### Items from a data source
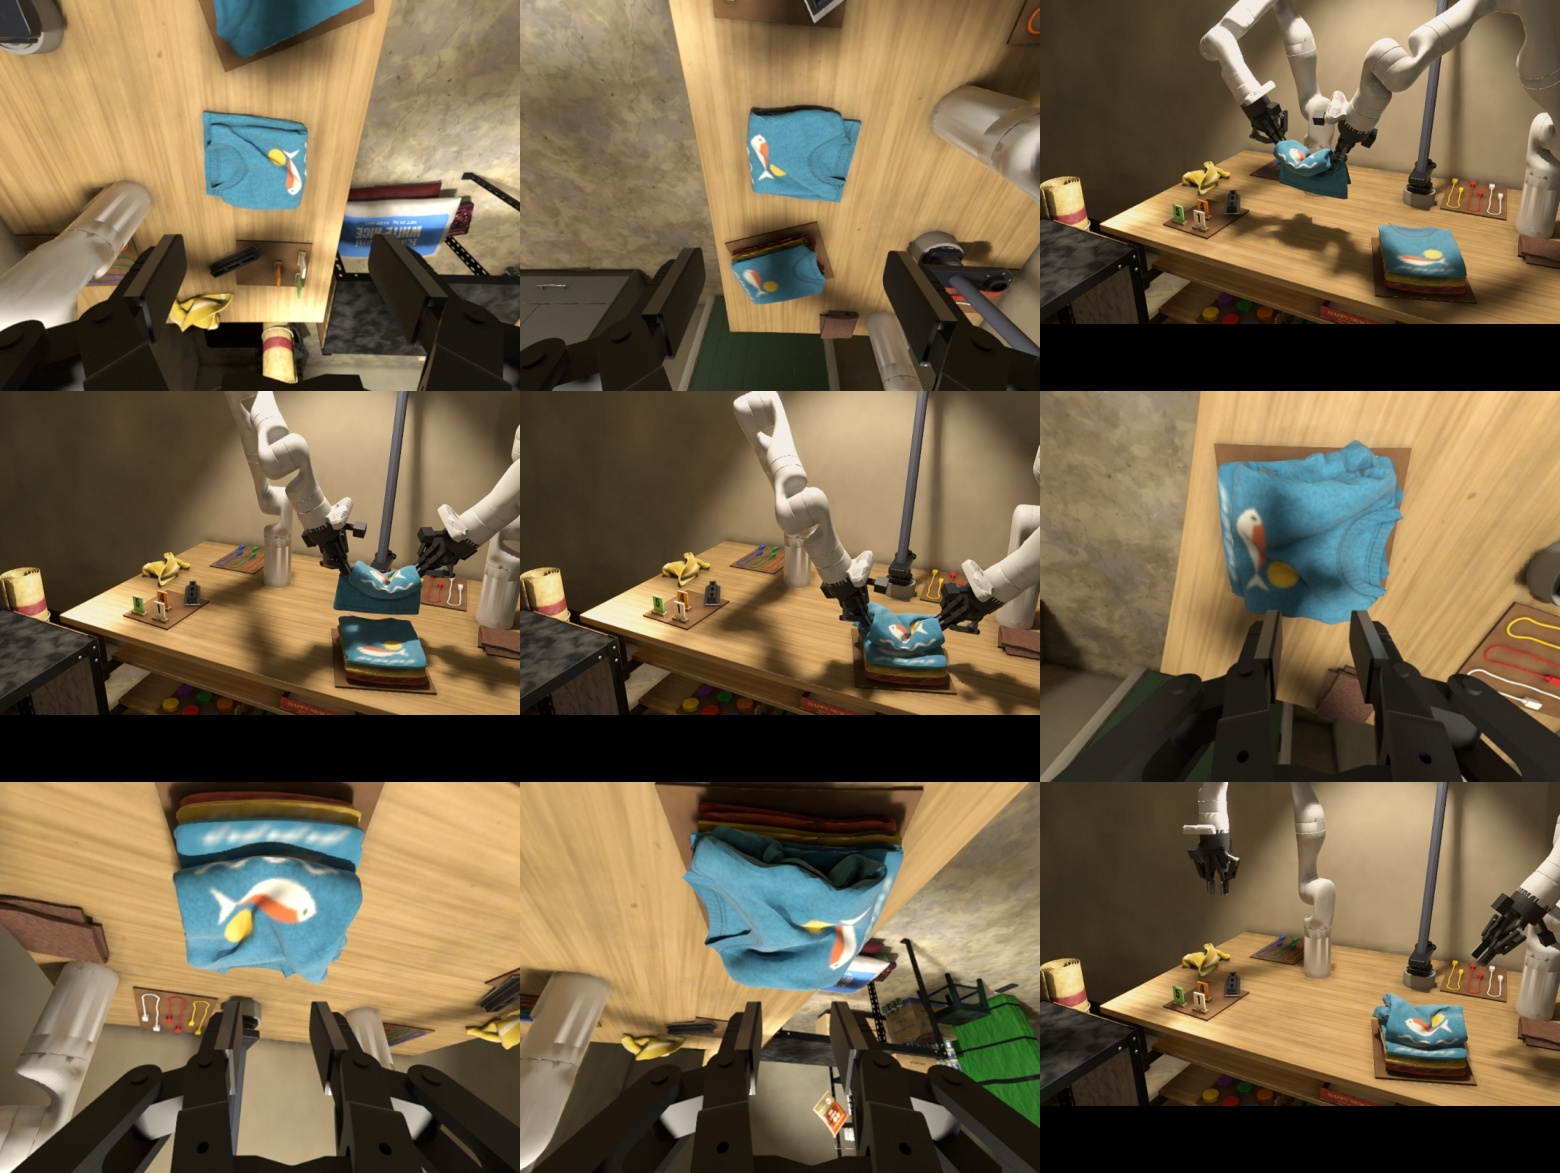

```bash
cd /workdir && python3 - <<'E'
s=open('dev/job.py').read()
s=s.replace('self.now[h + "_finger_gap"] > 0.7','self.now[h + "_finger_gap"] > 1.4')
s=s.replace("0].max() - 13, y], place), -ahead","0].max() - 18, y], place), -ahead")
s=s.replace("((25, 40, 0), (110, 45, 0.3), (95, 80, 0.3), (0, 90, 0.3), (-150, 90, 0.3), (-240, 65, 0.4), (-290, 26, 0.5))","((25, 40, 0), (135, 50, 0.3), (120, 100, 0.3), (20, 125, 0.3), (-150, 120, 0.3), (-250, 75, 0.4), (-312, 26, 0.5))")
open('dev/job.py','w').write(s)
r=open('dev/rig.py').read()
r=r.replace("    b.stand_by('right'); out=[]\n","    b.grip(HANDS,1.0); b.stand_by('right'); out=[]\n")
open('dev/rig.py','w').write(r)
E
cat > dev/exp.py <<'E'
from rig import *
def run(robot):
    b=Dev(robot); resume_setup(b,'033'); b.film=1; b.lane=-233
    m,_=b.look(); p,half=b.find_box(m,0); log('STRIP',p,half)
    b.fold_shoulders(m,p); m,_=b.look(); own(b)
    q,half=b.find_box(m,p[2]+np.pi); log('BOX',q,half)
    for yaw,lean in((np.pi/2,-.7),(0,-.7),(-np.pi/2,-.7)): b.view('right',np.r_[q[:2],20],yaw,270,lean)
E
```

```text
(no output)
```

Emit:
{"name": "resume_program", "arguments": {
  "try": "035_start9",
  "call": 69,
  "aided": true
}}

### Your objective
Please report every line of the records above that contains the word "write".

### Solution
open('dev/job.py','w').write(s)
open('dev/rig.py','w').write(r)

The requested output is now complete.